A federal judge from the District of Connecticut has granted the World Wrestling Entertainment Inc.’s motion to dismiss a pair of wrongful death lawsuits, which alleged that the WWE’s negligence led to the wrestlers suffering traumatic brain injuries and ultimately their deaths.
The lawsuits were brought by the families of the late Matt “Doink the Clown” Osbourne and Nelson “Big Daddy V” Frazier Jr.
The widow of Frazier, Cassandra Frazier, claimed that her husband’s passing in 2014 was due to the cumulative effect of the punishment he took in the ring, including concussions and brain trauma in more than 400 WWE-sanctioned matches.
Meanwhile, the family of Osbourne, alleged that the traumatic brain injuries he experienced led to “depression and drug abuse, which ultimately resulted” in his “untimely death” in 2013. Osbourne’s official cause of death was an accidental painkiller overdose.
Central to the court’s reasoning regarding Frazier was the fact that no autopsy was performed, making it “factually impossible” to connect the cumulative brain injuries with his death.

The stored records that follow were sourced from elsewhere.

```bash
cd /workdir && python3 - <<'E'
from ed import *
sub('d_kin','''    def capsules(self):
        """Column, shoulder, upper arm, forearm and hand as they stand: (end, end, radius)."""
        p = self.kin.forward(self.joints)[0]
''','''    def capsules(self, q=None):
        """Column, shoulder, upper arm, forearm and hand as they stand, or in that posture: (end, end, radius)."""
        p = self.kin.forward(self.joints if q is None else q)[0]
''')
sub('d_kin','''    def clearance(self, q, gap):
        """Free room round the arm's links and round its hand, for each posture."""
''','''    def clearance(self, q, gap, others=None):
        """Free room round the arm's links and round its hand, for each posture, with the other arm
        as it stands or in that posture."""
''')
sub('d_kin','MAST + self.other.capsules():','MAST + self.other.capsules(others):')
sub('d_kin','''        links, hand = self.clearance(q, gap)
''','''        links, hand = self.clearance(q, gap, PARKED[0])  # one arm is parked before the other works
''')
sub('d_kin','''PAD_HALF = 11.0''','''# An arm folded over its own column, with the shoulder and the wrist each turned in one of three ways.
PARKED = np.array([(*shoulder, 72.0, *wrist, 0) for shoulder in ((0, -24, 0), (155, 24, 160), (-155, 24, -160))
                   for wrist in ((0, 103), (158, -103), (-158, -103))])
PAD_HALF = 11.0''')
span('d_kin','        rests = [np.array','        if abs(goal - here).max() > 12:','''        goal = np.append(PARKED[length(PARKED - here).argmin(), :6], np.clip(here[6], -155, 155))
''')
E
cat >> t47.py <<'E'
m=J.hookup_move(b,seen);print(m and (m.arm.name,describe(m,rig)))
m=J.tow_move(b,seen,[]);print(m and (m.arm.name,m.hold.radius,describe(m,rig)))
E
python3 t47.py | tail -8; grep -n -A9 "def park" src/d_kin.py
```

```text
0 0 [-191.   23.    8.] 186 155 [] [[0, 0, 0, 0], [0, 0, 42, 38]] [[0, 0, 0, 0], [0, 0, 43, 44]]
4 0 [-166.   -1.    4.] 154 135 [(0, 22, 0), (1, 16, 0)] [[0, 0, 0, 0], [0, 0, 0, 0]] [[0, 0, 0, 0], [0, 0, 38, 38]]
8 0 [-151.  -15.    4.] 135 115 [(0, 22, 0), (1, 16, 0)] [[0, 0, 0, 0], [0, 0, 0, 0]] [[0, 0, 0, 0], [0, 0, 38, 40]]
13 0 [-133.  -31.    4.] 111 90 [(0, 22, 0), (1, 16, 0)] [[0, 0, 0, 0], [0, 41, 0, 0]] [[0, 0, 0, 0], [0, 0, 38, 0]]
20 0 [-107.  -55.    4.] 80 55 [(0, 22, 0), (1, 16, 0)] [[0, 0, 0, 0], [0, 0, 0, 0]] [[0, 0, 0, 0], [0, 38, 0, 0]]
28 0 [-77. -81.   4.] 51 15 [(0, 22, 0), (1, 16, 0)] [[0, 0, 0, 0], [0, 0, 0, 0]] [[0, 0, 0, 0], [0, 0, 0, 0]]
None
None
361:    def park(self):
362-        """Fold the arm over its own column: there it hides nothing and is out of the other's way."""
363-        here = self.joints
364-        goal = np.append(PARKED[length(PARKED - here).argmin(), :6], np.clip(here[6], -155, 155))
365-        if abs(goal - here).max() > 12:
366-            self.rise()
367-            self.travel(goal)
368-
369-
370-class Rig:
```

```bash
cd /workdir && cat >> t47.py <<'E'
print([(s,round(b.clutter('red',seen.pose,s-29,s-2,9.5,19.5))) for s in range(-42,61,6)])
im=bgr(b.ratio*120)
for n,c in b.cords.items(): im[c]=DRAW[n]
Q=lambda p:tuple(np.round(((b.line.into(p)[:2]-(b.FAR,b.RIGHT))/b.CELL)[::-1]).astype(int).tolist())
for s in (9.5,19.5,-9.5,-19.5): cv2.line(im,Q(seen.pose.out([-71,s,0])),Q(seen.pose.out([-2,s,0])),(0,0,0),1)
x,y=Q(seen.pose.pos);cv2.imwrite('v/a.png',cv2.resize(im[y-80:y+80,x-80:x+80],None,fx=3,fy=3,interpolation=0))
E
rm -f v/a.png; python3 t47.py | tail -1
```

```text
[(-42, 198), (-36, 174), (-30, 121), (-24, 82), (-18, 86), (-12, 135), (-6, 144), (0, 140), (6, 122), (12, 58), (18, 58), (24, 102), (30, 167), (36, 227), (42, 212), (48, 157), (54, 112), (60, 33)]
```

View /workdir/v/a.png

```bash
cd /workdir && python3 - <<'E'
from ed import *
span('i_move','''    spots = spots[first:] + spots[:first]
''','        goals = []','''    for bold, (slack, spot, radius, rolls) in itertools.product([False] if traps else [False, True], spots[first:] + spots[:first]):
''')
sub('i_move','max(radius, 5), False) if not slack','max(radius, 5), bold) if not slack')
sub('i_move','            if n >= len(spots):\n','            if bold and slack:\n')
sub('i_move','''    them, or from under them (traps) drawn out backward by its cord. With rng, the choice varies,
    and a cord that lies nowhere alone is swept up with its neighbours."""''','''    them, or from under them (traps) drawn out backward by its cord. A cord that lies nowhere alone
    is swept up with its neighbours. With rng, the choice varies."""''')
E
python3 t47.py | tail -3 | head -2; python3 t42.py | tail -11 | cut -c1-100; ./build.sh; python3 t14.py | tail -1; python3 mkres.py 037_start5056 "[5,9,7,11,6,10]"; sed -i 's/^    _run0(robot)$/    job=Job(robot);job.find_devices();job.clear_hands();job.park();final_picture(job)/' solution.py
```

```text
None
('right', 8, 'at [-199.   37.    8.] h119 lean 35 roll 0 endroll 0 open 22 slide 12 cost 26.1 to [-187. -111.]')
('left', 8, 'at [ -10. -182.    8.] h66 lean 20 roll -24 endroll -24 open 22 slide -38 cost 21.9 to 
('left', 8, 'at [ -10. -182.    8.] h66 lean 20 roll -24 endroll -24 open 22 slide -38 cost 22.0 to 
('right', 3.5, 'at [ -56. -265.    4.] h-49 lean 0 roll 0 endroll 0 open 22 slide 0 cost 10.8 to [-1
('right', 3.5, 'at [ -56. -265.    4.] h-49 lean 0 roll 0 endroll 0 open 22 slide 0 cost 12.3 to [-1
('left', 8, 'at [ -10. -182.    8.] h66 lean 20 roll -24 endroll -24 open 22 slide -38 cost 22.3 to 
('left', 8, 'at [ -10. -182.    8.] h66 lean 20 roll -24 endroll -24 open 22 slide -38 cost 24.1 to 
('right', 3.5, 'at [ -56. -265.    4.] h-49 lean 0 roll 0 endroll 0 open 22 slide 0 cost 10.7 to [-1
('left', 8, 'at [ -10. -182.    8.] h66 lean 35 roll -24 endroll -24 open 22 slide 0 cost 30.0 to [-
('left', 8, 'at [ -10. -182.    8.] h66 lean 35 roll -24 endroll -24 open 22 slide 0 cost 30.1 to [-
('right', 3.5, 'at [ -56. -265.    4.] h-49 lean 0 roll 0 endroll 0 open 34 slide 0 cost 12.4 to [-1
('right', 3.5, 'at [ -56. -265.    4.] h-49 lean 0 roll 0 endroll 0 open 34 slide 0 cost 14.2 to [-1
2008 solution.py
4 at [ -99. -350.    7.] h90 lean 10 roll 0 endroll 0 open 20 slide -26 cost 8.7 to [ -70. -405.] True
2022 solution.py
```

Similarly, the lack of an autopsy made it difficult to accept the plaintiff’s claim that Frazier suffered from CTE.
With regard to Osbourne, the court found that nothing in his autopsy records suggested that a “relevant analysis” of his brain had been done. “It is impossible to plausibly allege, much less prove that either wrestler had CTE,” the court wrote.
In addition, both plaintiffs failed to show that the WWE was directly responsible for Frazier and Osbourne’s deaths because of an “unbroken sequence of events. (C)ounsel for the plaintiffs could identify only four vague and conclusory assertions of ‘fact’” connecting the WWE’s alleged negligence with the wrestler’s death.
The court was also critical of the attorneys representing the families, especially Konstantine Kyros of the Massachusetts-based Kyros Law Office.
The judge wrote Kyros, and the other attorneys, presented false and misleading statements.
“The court would be well within its broad discretion to sanction counsel for their failure to adhere to the court’s instructions and trim the inflammatory content and unnecessary length of the carbon-copy complaints in these consolidated cases,” wrote the judge. “Their failure to do so forced the court to needlessly expend resources combing through hundreds of paragraphs of allegations, to find a single shred of relevant factual content indicating whether the plaintiffs asserted a plausible claim. In doing so, however, the plaintiffs only further underlined for the court the lack of substantive factual content actually contained in these complaints.”